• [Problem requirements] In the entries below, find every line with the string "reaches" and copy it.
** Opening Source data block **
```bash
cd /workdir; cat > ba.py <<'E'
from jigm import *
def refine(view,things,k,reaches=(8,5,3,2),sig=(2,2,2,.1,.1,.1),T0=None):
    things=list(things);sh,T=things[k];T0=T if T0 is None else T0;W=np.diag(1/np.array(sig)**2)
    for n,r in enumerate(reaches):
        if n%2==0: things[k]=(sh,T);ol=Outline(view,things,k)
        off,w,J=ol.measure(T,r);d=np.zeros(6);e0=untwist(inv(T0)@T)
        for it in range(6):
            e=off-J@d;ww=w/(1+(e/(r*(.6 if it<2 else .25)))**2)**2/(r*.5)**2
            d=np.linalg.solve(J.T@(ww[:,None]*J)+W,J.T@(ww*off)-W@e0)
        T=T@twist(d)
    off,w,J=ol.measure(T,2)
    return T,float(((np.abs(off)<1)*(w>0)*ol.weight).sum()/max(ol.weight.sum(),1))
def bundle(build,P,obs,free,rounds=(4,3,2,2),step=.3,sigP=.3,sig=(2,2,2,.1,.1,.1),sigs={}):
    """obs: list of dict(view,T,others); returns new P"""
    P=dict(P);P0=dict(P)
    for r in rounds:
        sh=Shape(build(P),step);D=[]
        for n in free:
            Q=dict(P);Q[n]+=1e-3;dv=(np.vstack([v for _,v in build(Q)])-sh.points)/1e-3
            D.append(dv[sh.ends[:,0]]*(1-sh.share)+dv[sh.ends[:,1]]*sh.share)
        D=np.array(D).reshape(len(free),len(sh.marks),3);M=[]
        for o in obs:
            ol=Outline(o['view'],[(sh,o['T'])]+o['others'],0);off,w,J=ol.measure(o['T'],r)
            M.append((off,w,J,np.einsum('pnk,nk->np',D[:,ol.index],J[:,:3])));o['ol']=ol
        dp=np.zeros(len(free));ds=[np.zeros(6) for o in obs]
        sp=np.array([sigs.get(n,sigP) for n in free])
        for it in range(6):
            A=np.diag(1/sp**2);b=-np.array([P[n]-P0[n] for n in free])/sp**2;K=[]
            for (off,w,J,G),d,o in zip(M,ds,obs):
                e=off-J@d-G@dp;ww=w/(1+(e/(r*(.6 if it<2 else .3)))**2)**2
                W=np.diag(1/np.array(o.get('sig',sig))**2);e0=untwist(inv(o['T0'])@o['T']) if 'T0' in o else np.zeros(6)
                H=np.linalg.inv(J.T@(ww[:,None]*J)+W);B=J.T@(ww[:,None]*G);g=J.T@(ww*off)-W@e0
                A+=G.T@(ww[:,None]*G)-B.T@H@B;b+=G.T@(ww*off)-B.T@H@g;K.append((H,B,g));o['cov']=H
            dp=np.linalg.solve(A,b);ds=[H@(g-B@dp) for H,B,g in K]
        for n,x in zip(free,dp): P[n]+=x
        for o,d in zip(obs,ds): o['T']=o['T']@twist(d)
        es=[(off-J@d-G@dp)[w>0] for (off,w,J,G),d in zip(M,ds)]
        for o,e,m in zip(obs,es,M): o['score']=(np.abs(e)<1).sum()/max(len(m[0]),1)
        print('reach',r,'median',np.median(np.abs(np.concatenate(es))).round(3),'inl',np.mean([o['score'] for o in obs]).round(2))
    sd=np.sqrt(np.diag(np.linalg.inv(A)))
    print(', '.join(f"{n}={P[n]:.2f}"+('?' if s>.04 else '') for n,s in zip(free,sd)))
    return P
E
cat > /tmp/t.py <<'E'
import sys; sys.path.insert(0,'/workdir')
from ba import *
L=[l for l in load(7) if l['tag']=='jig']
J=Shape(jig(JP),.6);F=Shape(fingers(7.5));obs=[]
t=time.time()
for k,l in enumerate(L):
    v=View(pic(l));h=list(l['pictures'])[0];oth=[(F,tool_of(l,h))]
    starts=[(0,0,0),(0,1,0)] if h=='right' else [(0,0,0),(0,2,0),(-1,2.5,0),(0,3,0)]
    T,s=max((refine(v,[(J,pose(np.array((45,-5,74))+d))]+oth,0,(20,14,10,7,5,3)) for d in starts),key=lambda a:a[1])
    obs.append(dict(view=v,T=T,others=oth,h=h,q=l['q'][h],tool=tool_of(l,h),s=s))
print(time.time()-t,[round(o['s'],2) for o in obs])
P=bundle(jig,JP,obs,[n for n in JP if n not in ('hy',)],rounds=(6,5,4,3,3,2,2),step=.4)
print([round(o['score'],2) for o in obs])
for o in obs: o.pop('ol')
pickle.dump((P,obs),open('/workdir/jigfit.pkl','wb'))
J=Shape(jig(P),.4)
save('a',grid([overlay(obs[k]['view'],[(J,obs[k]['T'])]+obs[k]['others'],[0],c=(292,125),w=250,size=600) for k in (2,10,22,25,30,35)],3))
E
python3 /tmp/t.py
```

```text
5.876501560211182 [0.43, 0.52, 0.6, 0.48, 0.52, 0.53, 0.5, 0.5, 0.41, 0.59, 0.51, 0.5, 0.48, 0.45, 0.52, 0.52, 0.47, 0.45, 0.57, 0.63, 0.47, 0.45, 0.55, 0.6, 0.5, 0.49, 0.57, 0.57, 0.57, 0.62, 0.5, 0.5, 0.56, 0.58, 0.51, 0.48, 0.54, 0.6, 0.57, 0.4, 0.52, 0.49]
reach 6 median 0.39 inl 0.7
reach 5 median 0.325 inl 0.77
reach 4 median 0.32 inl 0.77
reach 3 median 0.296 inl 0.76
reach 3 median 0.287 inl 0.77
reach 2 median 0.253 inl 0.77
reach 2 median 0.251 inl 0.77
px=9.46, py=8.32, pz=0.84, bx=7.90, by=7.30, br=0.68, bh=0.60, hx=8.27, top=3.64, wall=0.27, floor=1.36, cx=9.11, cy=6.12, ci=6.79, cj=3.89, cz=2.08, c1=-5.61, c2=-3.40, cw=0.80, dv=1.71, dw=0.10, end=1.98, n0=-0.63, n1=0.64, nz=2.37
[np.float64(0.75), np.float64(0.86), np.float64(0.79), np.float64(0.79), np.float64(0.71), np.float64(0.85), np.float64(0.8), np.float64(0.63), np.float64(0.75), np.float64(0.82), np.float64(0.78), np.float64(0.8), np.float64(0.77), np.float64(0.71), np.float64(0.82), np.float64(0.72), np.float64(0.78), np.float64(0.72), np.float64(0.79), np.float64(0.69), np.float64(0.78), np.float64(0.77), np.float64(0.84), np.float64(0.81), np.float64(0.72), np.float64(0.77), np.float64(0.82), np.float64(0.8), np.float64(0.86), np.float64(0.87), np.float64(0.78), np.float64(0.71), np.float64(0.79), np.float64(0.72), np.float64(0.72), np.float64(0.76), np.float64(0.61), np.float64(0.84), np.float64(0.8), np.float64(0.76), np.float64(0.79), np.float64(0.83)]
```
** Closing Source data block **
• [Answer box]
def refine(view,things,k,reaches=(8,5,3,2),sig=(2,2,2,.1,.1,.1),T0=None):
    for n,r in enumerate(reaches):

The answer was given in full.